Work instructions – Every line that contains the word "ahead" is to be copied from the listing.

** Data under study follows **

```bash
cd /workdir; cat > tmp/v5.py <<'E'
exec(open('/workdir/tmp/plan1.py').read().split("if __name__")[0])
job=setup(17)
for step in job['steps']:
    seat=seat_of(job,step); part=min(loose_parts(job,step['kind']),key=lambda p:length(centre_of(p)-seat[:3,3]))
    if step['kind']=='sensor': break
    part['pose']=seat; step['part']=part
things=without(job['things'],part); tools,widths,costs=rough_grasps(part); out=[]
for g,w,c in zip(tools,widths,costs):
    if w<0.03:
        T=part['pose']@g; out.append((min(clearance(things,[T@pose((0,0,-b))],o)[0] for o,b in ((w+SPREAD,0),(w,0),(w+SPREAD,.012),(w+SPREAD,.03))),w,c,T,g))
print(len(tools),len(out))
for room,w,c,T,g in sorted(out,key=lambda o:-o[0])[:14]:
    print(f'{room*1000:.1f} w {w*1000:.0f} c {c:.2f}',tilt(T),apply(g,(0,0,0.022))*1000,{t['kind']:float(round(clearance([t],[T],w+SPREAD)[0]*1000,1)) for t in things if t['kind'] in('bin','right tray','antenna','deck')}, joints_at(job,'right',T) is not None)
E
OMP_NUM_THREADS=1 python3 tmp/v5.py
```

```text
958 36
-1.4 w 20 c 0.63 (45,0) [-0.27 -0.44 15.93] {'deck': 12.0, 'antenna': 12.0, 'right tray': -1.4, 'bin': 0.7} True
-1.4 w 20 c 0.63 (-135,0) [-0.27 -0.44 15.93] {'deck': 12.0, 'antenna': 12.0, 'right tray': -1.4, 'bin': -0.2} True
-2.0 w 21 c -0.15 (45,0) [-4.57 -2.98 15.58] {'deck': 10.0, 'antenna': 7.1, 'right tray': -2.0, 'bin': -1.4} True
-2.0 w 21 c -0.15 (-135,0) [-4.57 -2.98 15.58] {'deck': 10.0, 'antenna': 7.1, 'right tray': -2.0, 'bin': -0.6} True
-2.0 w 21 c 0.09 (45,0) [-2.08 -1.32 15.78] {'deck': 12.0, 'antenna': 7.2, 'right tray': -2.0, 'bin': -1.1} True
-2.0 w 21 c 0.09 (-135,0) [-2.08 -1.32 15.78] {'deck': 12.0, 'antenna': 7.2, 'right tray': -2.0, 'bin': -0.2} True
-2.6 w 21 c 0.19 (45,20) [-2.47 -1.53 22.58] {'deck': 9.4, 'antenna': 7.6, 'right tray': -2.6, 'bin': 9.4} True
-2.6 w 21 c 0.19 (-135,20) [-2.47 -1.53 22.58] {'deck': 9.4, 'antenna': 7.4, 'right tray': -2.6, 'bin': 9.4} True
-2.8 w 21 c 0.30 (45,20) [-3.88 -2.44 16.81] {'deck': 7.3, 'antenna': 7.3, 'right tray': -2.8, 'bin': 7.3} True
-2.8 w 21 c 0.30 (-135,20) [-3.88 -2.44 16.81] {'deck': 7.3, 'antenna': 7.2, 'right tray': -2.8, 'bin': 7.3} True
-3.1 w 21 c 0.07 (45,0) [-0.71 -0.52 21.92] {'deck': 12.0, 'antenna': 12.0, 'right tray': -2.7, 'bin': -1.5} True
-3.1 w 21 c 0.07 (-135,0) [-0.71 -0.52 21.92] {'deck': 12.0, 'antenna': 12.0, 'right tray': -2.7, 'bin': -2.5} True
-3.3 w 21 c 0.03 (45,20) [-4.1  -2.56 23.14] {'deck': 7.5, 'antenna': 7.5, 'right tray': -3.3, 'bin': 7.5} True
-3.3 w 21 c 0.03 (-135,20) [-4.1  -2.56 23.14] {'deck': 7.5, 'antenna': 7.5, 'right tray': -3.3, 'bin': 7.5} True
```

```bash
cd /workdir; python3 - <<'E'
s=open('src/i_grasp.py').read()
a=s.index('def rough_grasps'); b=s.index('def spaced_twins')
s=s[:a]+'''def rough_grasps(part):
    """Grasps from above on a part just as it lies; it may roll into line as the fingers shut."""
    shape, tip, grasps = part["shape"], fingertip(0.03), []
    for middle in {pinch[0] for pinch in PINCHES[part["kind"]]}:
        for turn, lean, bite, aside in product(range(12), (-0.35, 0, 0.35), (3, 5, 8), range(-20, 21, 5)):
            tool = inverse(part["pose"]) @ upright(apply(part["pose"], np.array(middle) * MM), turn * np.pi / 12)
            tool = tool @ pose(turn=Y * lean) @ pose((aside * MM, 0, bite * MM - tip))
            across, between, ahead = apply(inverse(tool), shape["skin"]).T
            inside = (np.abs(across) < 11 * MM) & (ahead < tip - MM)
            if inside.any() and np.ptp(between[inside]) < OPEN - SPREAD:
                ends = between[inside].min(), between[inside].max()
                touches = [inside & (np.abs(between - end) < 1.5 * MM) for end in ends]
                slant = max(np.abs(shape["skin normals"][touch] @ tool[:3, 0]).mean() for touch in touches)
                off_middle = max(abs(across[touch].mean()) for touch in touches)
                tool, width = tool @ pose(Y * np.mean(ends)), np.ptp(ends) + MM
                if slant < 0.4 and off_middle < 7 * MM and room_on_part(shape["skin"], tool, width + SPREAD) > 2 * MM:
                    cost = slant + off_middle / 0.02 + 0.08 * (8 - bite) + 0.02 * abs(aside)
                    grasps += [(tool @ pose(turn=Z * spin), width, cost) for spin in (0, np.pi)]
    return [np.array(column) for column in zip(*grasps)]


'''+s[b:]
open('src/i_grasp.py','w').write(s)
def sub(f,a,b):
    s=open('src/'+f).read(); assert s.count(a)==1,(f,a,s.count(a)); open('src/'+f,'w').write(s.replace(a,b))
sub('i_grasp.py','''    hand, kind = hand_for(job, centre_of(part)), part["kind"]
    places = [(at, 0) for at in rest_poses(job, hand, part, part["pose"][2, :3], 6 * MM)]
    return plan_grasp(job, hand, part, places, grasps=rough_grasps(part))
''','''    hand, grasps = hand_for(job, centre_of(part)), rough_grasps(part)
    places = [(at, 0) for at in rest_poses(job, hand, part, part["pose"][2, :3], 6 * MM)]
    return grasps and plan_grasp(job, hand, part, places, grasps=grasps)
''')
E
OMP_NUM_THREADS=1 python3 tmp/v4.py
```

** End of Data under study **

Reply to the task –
            across, between, ahead = apply(inverse(tool), shape["skin"]).T
            inside = (np.abs(across) < 11 * MM) & (ahead < tip - MM)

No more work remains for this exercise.